Here in New Sharon, I’ve had about a dozen outages in the past two years, including two that lasted more than 24 hours. I can’t recall the power going out in six years in Kansas City, 18 months in Allentown (not even in the blizzard of ’79) or two years in Nashville.

Here we get to part B of the second thing, the rates. John Costin wrote the utility committee that he moved his woodworking business to Sanford, which has CMP power, from Kennebunk, which gets power from Kennebunk Light and Power, a consumer-owned utility. “We did not change anything about our business operations,” Costin wrote, “but my total cost per kilowatt-hour went from $0.13674 with [KL&P] to $0.32714. This cost increase does not reflect better service.”

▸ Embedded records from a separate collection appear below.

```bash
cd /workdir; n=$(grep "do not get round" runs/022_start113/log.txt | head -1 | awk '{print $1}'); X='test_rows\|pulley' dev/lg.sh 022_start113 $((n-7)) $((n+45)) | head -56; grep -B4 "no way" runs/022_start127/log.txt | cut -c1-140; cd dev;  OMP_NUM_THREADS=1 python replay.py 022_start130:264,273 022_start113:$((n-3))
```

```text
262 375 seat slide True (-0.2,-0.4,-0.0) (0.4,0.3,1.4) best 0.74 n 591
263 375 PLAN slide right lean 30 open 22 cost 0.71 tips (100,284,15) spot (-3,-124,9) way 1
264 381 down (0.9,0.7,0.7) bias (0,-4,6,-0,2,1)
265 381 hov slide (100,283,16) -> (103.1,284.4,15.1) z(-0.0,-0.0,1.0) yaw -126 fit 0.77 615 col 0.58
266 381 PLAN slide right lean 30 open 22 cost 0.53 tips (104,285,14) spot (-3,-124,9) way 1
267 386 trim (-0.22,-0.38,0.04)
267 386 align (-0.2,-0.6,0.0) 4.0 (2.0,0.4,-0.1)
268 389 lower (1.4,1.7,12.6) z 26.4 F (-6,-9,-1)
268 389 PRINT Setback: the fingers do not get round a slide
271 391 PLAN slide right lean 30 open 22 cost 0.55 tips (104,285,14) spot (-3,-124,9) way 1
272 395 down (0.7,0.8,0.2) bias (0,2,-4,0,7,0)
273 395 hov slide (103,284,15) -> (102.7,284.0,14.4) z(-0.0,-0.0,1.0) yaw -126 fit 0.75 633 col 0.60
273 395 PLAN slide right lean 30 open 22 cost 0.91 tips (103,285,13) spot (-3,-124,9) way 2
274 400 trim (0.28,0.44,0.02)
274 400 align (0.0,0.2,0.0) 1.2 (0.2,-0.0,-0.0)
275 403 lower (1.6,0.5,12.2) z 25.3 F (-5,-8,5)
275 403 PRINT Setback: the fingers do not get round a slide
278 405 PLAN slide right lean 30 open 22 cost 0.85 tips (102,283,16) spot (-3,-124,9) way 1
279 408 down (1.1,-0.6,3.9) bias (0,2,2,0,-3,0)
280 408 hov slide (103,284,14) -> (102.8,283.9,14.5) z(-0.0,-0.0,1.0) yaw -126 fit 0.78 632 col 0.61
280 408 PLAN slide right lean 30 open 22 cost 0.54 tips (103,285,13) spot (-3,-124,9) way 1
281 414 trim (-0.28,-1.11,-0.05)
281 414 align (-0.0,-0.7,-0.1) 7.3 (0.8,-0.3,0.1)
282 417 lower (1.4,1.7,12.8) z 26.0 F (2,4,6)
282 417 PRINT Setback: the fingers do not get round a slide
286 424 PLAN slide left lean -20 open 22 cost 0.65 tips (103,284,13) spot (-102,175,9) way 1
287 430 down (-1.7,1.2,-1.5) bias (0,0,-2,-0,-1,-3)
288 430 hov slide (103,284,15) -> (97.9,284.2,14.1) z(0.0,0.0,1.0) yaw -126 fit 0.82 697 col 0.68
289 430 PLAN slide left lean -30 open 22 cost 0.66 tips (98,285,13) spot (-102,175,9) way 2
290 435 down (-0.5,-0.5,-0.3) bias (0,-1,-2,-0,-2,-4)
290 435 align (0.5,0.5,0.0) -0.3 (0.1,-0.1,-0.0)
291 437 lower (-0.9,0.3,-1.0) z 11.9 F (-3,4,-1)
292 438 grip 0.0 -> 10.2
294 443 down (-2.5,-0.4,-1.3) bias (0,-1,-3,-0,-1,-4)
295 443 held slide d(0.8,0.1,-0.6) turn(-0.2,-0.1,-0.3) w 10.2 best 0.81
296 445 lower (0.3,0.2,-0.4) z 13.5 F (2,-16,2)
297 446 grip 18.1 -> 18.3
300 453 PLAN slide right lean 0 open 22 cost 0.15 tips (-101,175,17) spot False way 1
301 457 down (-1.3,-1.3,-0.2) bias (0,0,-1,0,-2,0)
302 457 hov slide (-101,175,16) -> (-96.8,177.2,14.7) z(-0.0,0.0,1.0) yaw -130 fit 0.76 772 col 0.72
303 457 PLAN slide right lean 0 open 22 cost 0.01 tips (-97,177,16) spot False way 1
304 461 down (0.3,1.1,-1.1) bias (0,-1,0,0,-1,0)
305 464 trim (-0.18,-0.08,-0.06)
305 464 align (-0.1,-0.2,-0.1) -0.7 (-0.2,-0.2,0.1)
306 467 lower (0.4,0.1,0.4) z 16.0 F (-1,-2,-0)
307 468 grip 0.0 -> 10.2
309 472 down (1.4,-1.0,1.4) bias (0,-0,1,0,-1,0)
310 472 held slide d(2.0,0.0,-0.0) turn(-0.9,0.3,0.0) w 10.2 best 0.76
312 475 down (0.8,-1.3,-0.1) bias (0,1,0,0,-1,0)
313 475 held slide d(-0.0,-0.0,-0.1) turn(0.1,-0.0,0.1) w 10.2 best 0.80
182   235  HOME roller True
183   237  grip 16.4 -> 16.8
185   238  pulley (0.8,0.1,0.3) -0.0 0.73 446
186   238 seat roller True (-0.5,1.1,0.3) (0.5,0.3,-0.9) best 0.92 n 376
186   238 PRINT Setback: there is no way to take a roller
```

Costin’s and my experiences suggest that publicly-owned utilities charge less for electricity. Though not always a lot less.

My CMP bill for May was $43.49, or 17.897 cents per kilowatt hour. Of that, $15.67 was for the electricity and $27.82 was for CMP to deliver it to my house.

If I still lived in Montreal, the cost would have been $17.74 total (7.3 cents per kwh). In Nashville, it would have been $24.32 (10.001 cents/kwh). On the privately-owned side, if I still lived Kansas City, my bill would have been about $26.56 (10.9 cents/kwh). In the Lehigh Valley of Pennsylvania, about $30.86 (12.7 cents/kwh). All less than CMP.

If Maine people do get to decide who owns the electricity distribution utilities, CMP and Versant and perhaps Gov. Mills will have to explain these differences.

Researching this column, Bob Neal found lots of oddities. One is that the privately-operated Versant is owned by ENMAX, which is owned by the city of Calgary, Alberta. Neal can be reached at turkeyfarm@myfairpoint.net.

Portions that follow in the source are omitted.